What is a pharmacy benefit manager and what does it do?
PBMs are companies that act as intermediaries in the prescription drug supply chain. They negotiate with drug manufacturers for discounts and process prescription drug claims. Employers and insurers enter contracts with PBMs to manage prescription drug benefits for their health plans.
Consumers may notice a price difference for their prescriptions at independent pharmacies beginning October 1, when a new PBM law takes effect. Why is this?
PBMs must start paying the Medicaid reimbursement rate for prescriptions filled by an independent pharmacy, which may be significantly higher than the rate the PBM negotiated with the pharmacy before October 1.
Why could the person’s out-of-pocket cost for a prescription go up after October 1, even if their cost-sharing has not changed?
The new law prohibits PBMs from increasing an insured’s cost-sharing (that is the deductible, copayment, or coinsurance), or by requiring any other out-of-pocket payment as a means to recoup the dispensing cost of the drug. But the law does not change the cost-share formula already in place.

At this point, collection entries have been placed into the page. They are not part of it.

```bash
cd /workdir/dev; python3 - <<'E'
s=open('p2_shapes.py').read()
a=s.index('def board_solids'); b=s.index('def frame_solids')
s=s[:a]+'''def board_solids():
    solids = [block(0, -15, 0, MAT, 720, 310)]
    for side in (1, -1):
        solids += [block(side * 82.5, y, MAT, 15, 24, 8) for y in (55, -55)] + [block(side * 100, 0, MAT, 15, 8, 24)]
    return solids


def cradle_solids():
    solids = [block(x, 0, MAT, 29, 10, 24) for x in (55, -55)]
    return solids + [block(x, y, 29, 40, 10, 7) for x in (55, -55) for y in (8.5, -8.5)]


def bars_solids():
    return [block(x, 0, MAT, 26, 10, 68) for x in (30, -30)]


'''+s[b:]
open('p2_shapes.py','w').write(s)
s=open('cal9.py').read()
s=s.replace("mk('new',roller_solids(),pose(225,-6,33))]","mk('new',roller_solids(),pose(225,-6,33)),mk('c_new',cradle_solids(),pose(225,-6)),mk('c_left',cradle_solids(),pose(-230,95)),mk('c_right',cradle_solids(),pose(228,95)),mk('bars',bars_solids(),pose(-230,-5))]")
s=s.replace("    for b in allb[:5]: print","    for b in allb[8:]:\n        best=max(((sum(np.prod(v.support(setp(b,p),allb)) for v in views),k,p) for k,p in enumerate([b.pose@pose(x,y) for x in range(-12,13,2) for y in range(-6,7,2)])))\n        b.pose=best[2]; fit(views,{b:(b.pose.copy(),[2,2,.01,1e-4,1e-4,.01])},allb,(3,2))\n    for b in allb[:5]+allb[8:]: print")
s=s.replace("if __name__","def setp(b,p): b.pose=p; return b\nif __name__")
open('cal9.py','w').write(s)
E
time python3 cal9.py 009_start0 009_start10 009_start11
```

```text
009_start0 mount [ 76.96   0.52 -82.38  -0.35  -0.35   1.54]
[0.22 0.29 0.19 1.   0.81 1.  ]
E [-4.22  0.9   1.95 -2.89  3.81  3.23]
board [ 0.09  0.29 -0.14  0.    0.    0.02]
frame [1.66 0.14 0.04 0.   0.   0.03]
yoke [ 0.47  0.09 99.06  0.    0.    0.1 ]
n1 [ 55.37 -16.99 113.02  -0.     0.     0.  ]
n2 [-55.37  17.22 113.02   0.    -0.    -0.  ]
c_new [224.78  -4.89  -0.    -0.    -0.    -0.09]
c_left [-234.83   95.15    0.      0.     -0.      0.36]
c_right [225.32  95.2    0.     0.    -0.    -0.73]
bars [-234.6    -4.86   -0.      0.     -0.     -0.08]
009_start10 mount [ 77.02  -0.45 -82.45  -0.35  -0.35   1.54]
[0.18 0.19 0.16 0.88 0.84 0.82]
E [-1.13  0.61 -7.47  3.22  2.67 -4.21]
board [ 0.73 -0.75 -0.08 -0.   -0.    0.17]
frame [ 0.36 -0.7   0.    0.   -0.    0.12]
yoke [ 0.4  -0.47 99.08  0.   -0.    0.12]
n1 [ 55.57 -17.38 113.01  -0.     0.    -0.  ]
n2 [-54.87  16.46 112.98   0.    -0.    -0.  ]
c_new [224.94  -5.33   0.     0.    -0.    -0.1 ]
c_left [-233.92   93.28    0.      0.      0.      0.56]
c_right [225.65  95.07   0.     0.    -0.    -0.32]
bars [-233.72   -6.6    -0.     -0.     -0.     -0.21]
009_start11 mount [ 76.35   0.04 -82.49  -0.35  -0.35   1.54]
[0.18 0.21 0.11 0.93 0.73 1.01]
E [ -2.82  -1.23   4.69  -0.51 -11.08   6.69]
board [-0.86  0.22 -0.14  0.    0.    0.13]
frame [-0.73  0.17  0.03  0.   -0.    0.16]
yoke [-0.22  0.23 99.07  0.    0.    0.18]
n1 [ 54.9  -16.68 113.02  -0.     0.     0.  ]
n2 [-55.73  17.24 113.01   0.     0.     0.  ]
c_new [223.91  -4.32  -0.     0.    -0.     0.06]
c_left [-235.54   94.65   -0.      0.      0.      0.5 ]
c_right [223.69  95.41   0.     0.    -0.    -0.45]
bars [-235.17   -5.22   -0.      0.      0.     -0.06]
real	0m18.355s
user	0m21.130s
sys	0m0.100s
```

Can you offer an example of how this works?
Take one of my prescriptions, for example, and assume I have a $15 copay for generic drugs. That means I pay up to $15 for a generic prescription before my insurance kicks in to pay the rest. One of my prescriptions currently costs me $1.98 for a 30 day supply. If I purchase that prescription at an independent pharmacy after October 1, my cost will increase to almost $12, which is the Medicaid rate. Since my insurance only kicks in at $15, it covers none of that increase.